Sapi describes in an intriguing online video interview how she started out as a cancer researcher at Yale University, but switched to studying Lyme when she contracted the disease in 2011.

In a 2012 study, Sapi and MacDonald, along with other collaborators, showed that Borrelia burgdorferi formed biofilms under laboratory conditions. Their research was published in a 2012 Public Library of Science paper. Their attempts to publish their paper were delayed for 6 years, with reviewers demanding ever increasing levels of proof for Borrelia biofilms.  The paper was finally published in November 2012 in PLoS ONE.

“If Borrelia burgdorferi is capable of forming a true biofilm,” MacDonald says, “this may explain why these bacteria were capable of withstanding different adverse environmental conditions as reported in several in vivo and in vitro studies.”

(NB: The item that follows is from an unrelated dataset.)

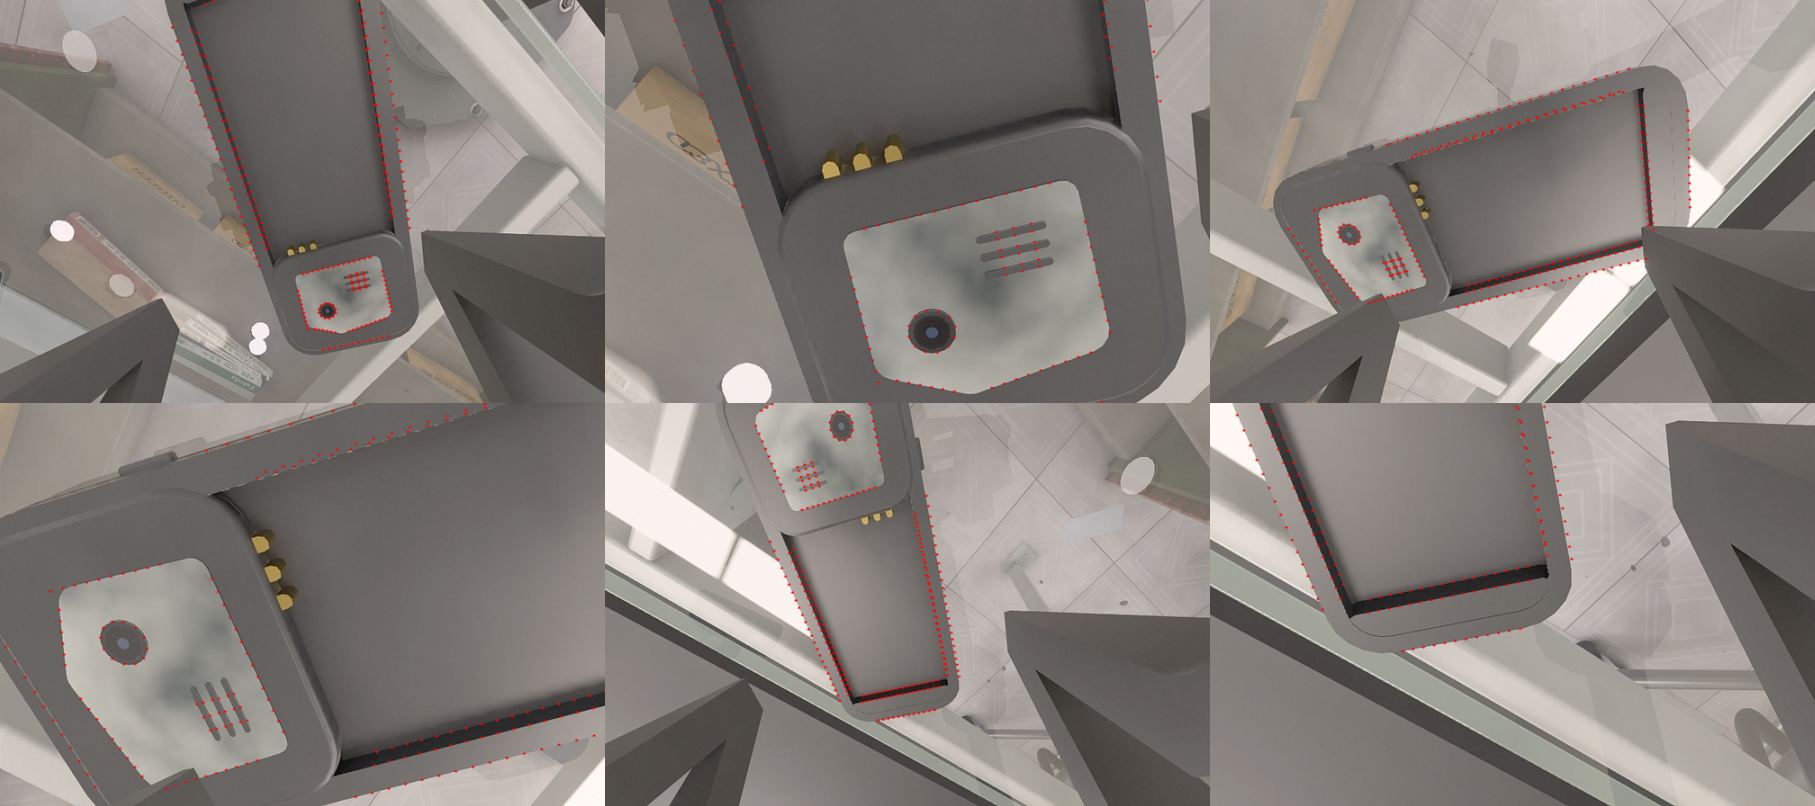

While much remains to be learned about biofilms, a more relevant question for patients might be: what can we do to get rid of them? Paradoxically, the very act of trying to treat a bacterial infection with antibiotics, for example, might cause bacteria that are “planktonic,” or floating, to form biofilms, making them much more difficult to treat, says Sapi. One idea, suggested by SUNY New Paltz biofilm expert Megan Ferguson, is to use microbes such as Bdellovibrio bacteriovorus, which is a bacterium that preys on other bacterium and then propagates itself.  It destroys dangerous biofilms by invading the gram-negative bacteria that make them up (Borrelia are gram-negative) and then, after lysing (or popping) the cell, it invades the close-by neighbors that make up the biofilm.  Related research is ongoing.

It seems that science has started to nail these little communities of microbe pathogens. There is still much more research to do. According to Costerton, scientific research is advanced by interesting discoveries that excite people.  Perhaps when enough people are excited at the prospect of finally solving the riddle of chronic Lyme disease and other infections, we will have an opportunity to cure chronic antibiotic-resistant forms of this disease and other chronic infections, too.